Demonstrating a 98 percent accuracy, a new metric has predicted aneurysm development on average three years prior to occurrence. This presents a potentially useful, physics-based medical diagnostic assessment tool to help improve the lives of patients. An aortic aneurysm is a deadly condition that often causes no symptoms until it ruptures.
Currently, a doctor will estimate chance of rupture based on risk factors (such as age or smoking history) and the size of the aorta. If the aorta starts to grow too quickly or become too large, then a patient often will undergo a surgical graft to reinforce the vessel wall, an invasive procedure that carries its own risks. The new method provides a workable alternative.
This research breakthrough is based on researchers discovering the physical mechanism underlying aortic aneurysm. The researchers were able to forecast abnormal aortic growth by measuring subtle “fluttering” in a patient’s blood vessel. As blood flows through the aorta, it can cause the vessel wall to flutter. The researchers say this is similar to how a banner ripples in the breeze.
Under these conditions, when an artery swells to form an aneurysm, the arterial wall weakens. Consequently, the interaction between this weakened wall, high blood pressure, large aortic size, and so on causes the artery wall to flutter irregularly. This was based on extensive mathematical work and analyses.

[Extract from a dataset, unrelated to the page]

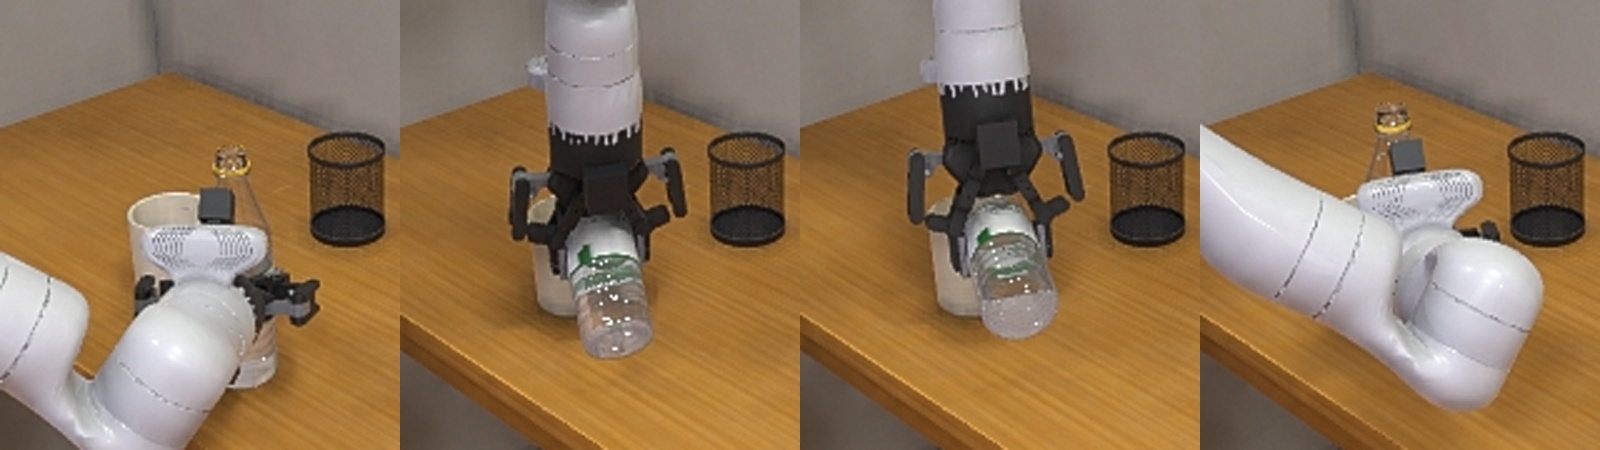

The Northwestern University scientists were the first to quantify this flutter instability, which signals need for intervention before artery ruptures. While stable flow predicts normal, natural growth, unstable flutter is highly predictive of future abnormal growth and potential rupture, the researchers found.
According to lead scientist, Neelesh A. Patankar: “The fundamental physics driving aneurysms has been unknown. As a result, there is no clinically approved protocol to predict them. Now, we have demonstrated the efficacy of a physics-based metric that helps predict future growth. This could be transformational in predicting cardiac pathologies.”
The researchers have named this phenomenon the “flutter instability parameter” (FIP). To calculate a personalized FIP, patients only need a single 4D flow magnetic resonance imaging (MRI) scan. If a patient is at risk, a physicians could potentially prescribe medications to high-risk patients to intervene and potentially prevent the aorta from swelling to a dangerous size.
To quantify the transition from stability to instability, the researchers combined blood pressure, aorta size, stiffness of the aortic wall, shear stress on the wall and pulse rate. The resulting number (or FIP) characterizes the exact interaction between blood pressure and wall stiffness that ultimately triggers fluttering instability.
To test the new metric, the researchers reviewed 4D flow MRI data from 117 patients who underwent cardiac imaging to monitor heart disease and from 100 healthy volunteers. Based on this MRI, the researchers assigned each patient a personalized FIP.
The research has been published in the journal Nature Biomedical Engineering, titled “Blood-wall fluttering instability as a physiomarker of the progression of thoracic aortic aneurysms.”